'Saint Maud' Review: Rose Glass Breaks Brains With Her Horror Debut [TIFF 2019]
Have there been studies linking trauma and piety? How many born-again converts came to their faith through suffering, damage and pain? First time feature filmmaker Rose Glass examines just that, following newly devout nurse Maud (Morfydd Clark) and her relationship with her patient, Jennifer Ehle's Amanda. Maud most recently worked at a public hospital, but after a mysterious tragedy concerning her last patient, she's now a private nurse for Amanda, a celebrated dancer dying from lymphoma of the spine. Amanda's iconoclasm and Maud's sanctimoniousness make for a dangerous combination, one that Glass takes in fascinating and deeply unexpected places.

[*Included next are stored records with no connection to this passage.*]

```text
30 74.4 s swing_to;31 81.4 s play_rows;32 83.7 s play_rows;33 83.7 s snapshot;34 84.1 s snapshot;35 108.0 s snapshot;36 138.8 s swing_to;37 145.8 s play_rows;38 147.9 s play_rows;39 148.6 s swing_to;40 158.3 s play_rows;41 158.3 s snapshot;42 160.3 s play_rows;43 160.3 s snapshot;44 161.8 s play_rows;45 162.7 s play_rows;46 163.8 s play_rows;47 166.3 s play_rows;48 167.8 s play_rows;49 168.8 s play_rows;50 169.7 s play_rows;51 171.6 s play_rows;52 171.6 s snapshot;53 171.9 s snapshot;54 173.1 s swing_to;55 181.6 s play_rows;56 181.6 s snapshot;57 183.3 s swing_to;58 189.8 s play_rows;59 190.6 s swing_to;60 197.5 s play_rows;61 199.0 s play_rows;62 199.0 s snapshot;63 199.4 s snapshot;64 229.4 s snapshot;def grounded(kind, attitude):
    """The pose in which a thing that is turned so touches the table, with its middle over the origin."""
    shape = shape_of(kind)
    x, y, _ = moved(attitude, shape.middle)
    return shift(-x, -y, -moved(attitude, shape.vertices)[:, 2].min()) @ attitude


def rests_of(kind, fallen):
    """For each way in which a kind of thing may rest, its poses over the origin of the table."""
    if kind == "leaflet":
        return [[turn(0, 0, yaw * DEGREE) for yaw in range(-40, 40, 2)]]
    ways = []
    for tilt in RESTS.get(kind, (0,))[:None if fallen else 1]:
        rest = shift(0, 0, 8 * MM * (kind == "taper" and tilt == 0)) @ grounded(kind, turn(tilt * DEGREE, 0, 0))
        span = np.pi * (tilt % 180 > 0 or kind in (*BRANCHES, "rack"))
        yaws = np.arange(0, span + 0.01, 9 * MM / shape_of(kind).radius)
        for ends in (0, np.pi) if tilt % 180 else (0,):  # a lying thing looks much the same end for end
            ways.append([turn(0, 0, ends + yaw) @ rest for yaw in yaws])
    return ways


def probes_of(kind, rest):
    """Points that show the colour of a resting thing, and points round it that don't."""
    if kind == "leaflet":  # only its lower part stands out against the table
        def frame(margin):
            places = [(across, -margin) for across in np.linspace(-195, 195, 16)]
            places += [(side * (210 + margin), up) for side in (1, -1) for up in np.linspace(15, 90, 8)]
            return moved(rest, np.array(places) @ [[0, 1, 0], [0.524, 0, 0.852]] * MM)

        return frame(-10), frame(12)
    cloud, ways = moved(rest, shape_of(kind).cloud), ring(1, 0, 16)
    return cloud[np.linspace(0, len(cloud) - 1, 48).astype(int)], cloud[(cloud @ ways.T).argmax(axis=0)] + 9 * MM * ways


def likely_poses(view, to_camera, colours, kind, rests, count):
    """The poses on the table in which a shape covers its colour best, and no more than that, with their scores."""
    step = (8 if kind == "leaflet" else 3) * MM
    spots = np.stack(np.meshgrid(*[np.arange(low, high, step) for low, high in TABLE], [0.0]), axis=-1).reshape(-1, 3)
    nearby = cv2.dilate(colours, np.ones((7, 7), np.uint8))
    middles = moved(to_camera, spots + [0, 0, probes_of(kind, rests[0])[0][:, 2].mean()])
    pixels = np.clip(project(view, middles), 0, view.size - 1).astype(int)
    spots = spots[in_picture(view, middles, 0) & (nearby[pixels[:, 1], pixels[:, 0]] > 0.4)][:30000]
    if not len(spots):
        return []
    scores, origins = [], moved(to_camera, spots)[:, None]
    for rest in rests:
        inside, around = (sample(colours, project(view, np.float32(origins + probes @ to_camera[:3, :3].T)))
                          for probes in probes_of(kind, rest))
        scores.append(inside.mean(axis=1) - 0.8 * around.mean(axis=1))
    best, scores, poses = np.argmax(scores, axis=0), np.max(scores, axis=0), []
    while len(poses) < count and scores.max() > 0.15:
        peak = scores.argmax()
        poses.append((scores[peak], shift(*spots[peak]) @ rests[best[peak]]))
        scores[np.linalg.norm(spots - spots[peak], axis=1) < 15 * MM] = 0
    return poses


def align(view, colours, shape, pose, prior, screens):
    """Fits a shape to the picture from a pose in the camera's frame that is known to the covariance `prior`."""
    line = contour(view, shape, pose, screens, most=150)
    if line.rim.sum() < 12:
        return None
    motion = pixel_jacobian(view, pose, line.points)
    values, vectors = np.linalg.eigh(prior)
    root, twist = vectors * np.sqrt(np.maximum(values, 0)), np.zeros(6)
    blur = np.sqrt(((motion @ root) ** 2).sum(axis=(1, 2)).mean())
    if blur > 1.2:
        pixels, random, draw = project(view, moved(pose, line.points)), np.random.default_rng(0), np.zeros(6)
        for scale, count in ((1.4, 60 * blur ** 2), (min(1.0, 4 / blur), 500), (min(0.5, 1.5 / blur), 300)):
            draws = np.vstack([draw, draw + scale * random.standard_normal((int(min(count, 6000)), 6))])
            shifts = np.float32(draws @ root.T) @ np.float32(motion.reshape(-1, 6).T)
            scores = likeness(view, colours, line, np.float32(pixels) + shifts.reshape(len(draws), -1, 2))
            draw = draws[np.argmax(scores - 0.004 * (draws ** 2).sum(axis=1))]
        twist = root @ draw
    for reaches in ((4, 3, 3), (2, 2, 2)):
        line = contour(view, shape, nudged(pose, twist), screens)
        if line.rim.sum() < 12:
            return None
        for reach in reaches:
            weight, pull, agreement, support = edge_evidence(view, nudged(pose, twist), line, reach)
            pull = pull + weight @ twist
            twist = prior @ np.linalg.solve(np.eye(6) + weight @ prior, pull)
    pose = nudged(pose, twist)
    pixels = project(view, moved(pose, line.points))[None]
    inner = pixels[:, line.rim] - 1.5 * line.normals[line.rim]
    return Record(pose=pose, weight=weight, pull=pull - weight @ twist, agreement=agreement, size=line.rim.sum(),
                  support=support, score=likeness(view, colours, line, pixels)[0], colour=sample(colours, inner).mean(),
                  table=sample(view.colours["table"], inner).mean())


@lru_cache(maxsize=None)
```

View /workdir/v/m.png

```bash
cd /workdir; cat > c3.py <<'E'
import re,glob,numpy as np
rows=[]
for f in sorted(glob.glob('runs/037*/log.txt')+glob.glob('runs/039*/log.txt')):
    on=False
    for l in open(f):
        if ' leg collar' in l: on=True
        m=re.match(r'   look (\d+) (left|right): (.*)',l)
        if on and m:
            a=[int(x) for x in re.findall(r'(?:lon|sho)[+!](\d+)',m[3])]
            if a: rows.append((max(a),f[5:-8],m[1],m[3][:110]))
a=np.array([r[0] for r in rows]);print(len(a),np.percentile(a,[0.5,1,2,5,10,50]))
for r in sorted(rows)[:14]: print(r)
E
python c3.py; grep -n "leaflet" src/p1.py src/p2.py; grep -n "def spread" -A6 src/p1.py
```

Saint Maud feels uncategorizable for much of its brief runtime (a delightful 83 minutes!). Is it a dark, quirky indie, a blackly comedic character study, a low–budg thriller? But oh man, its last few moments remove the question from our minds in the most dramatic of ways: Saint Maud is a horror movie, and one of the gnarliest and most unapologetic horror movies in recent memory. It's tonally singular, sometimes very funny, always profoundly unsettling, quite emotionally affecting. Glass' feature debut wrestles with questions of self and faith, subtle until it's not. Clark and Ehle are locked in an archetypal battle of good and evil, but their positions are constantly shifting from victim to villain, instigator and influenced. The action propels forward to an inevitable conclusion, but we're never quite sure who's responsible here, Maud or Amanda, God or the other guy – or is it all just random, shitty chance?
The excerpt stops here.